Program Goal 3: Adapting to Multicultural Contexts in a Globalized World

“Your ability to demonstrate understanding of (a) the multilingual and multicultural contexts within which adult English language learners live and work and (b) the role of learning and using English in an increasingly globalized world”

Sample Documents

  1. Selected Blog Entries
    1. Cultural Complexity: Dinner with a Kazakh family
    2. Pluralism and Cultural Hybridity: Applying theory to the classroom
    3. Global Cultural Consciousness: Pros and cons of globalization
    4. Webs of Significance: White privilege and my Finnish identity
  2. Journal Entry Activity for Students in ESL Composition courses
  3. Handout for other teachers about an interactive small group presentation activity
  4. Cultural Biography: Reflective essay on an interview with an international student at Penn State
  5. Critical Cultural Analysis: Investigation of the cultural identities of three members of the Penn State academic community

Reflection

Two of my favorite works that we studied in my Applied Linguistics courses were Geneva Gay’s (2010) Culturally responsive teaching: Theory, research, and practice and Bala Kumaravadivelu’s (2008) Cultural globalization and language education.

Here is a segment from my blog entry about how to apply the concept of cultural hybridity in the classroom:

Kumaravadivelu’s chapter (ch. 7) helps me to see the cause for why Americans sometimes seem overly enthusiastic and naïve about other cultures. Kumaravadivelu argues that many American educational practices that embrace multiculturalism inadvertently reify cultures and perform a disservice to students. For example, going through the monthly multicultural activities in elementary school can give Americans a false sense of familiarity with other cultures and nations. There are probably many other sources for this false sense of familiarity, and I will now be on the lookout for them. Ultimately, the main issue with American pluralism is that having a vague appreciation for cultural difference does not lead to social change to correct injustice.

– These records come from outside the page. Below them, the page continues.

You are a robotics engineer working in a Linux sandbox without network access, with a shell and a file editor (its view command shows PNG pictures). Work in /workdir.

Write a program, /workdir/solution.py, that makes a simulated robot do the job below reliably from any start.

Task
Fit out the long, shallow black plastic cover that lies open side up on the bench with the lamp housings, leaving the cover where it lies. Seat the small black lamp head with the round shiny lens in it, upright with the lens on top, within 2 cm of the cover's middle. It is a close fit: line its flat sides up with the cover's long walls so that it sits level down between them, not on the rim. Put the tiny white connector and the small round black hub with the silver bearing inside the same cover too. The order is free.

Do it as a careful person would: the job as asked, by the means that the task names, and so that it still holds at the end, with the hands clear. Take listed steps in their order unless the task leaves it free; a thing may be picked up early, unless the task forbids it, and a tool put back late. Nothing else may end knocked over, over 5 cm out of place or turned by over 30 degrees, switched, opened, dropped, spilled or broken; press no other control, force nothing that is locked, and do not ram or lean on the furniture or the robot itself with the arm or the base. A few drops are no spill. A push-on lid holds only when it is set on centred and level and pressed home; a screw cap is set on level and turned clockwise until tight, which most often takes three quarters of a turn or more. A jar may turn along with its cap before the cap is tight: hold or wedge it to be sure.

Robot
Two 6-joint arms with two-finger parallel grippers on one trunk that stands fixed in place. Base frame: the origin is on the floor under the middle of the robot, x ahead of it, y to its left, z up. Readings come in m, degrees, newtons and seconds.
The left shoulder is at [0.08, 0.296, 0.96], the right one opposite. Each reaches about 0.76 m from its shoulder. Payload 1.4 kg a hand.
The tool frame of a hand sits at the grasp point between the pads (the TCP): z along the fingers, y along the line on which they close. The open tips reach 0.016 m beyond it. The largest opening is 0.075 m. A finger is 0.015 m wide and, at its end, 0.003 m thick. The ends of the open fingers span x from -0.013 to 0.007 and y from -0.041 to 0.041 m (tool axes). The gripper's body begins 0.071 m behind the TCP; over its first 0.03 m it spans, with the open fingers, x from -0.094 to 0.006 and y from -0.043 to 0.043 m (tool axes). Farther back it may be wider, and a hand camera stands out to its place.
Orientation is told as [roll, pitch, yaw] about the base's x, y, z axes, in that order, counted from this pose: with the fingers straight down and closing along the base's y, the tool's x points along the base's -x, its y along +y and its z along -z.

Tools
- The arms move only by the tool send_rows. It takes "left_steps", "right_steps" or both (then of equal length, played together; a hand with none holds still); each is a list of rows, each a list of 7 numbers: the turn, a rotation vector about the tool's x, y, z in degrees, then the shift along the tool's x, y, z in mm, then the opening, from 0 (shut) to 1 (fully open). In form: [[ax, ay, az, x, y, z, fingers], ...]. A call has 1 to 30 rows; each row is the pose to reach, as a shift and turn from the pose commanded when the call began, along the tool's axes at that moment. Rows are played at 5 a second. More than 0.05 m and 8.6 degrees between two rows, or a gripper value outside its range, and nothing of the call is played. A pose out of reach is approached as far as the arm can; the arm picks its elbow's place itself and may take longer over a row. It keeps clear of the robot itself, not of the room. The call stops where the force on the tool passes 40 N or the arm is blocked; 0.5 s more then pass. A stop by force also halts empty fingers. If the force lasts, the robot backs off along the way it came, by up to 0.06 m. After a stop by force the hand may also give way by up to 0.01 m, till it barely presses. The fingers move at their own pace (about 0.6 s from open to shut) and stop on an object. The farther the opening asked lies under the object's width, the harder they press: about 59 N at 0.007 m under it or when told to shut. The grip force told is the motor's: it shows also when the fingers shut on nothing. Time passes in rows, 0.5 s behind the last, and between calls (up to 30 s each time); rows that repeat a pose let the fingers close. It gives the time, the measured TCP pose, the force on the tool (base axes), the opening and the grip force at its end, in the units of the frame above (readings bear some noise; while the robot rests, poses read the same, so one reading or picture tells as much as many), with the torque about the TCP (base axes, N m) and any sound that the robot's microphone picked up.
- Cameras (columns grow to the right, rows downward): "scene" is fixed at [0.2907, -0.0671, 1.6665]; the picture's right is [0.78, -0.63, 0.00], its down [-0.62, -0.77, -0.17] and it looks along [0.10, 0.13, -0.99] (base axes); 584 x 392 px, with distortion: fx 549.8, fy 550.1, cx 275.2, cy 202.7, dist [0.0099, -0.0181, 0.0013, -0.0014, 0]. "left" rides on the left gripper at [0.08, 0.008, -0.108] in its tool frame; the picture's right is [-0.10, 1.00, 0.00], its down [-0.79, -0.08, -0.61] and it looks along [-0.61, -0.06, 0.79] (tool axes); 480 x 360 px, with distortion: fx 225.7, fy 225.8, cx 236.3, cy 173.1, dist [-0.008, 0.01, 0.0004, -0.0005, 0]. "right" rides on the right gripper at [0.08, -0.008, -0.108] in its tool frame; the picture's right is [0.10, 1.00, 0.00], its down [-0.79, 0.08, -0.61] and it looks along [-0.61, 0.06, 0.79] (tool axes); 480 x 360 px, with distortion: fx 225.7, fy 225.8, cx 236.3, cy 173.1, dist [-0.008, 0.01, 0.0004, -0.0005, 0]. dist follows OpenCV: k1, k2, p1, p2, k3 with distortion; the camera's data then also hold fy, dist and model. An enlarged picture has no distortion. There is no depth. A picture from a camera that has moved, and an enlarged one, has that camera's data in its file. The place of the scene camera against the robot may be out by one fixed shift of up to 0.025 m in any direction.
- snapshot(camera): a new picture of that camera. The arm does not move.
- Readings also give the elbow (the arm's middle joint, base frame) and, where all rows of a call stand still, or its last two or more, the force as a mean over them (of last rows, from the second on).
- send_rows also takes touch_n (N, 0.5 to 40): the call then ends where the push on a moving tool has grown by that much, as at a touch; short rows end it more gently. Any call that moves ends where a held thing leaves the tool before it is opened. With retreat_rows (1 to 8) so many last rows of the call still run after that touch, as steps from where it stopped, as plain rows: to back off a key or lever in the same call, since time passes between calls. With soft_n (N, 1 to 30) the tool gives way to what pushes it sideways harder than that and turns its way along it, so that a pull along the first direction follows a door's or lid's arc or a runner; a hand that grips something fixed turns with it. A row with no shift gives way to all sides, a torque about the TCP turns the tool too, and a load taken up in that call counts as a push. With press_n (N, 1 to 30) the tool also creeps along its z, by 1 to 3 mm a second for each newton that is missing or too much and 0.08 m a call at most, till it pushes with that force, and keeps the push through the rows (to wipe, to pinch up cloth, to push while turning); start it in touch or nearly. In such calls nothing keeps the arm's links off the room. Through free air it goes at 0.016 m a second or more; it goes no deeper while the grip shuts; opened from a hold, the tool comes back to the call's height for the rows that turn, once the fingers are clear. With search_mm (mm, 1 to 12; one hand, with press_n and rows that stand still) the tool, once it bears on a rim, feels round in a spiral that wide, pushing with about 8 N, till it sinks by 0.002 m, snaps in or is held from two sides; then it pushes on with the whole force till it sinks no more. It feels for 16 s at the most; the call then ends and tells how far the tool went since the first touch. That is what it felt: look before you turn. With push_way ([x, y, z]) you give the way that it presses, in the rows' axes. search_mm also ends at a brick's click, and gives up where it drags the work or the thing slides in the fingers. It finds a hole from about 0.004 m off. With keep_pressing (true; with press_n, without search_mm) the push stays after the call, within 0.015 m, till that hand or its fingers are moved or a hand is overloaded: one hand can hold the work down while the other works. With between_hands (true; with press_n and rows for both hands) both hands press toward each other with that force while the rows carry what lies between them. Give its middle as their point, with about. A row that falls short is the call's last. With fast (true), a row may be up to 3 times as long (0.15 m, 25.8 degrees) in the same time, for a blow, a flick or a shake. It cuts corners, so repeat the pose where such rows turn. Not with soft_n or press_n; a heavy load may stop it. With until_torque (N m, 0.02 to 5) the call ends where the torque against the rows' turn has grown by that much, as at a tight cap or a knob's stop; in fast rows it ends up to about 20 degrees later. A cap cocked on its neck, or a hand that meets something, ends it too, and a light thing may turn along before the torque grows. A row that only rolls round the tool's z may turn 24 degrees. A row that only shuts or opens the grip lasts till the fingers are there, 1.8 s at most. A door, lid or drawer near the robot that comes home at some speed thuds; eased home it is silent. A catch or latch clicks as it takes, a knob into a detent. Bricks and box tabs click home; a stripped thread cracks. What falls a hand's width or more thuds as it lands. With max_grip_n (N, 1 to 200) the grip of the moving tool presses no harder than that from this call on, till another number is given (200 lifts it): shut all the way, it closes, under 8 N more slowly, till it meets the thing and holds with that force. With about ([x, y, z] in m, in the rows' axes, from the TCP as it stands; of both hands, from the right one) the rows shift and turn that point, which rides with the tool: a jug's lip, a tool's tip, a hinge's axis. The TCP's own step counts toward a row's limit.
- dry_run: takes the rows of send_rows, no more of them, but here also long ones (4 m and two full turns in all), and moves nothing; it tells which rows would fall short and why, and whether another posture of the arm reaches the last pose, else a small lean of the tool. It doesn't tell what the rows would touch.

In contrast to the idea of pluralism, cultural hybridity is a rather new term to me, and I could tell that Kumaravadivelu views this concept positively while also offering criticism. Cultural hybridity and a related concept, cosmopolitanism, are similar to the postmodern approach to identity, which I am familiar with, in which borders are unclear and constantly constructed and reconstructed, as in Zygmunt Bauman’s (2000) metaphor of “liquid modernity.”

I was intrigued by how cultural hybridity can be applied in the classroom in order to challenge all students’ senses of identity. Kumaravadivelu (2008, p. 131-133) describes how Mary Louise Pratt at Stanford implemented activities inspired by cultural hybridity, in which she attempted to create a “Third Space” of cultural conflict where each student learned what it felt like to be objectified. Perhaps tongue-in-cheek, Kumaravadivelu describes her strategy:  “The fact that no one was safe, she reckoned, resulted in high degrees of trust and shared understandings among students and their teachers” (p. 132). This example reminds me of a course I took on postmodern intercultural communication during my study abroad experience in Finland, and as a result I felt rather forlorn when I learned that my sense of Finnish and American identity was mostly a romanticist, self-aggrandizing vision.

For classroom purposes, I think I would try to adapt Mary Louise Pratt’s strategy, by including myself in the autoethnographic process she used. Sometime during the activities, I would share my own disconcerting experience with seeing the flaws in my own auto-ethnic romanticism while studying abroad. I would try to be as gentle as possible, but my goal would be to help students see how each of us has a tendency to idealize his or her own culture at the expense of others.

Reference:

Kumaravadivelu, B. (2008).  Cultural globalization and language education. New Haven, CT:  Yale University Press.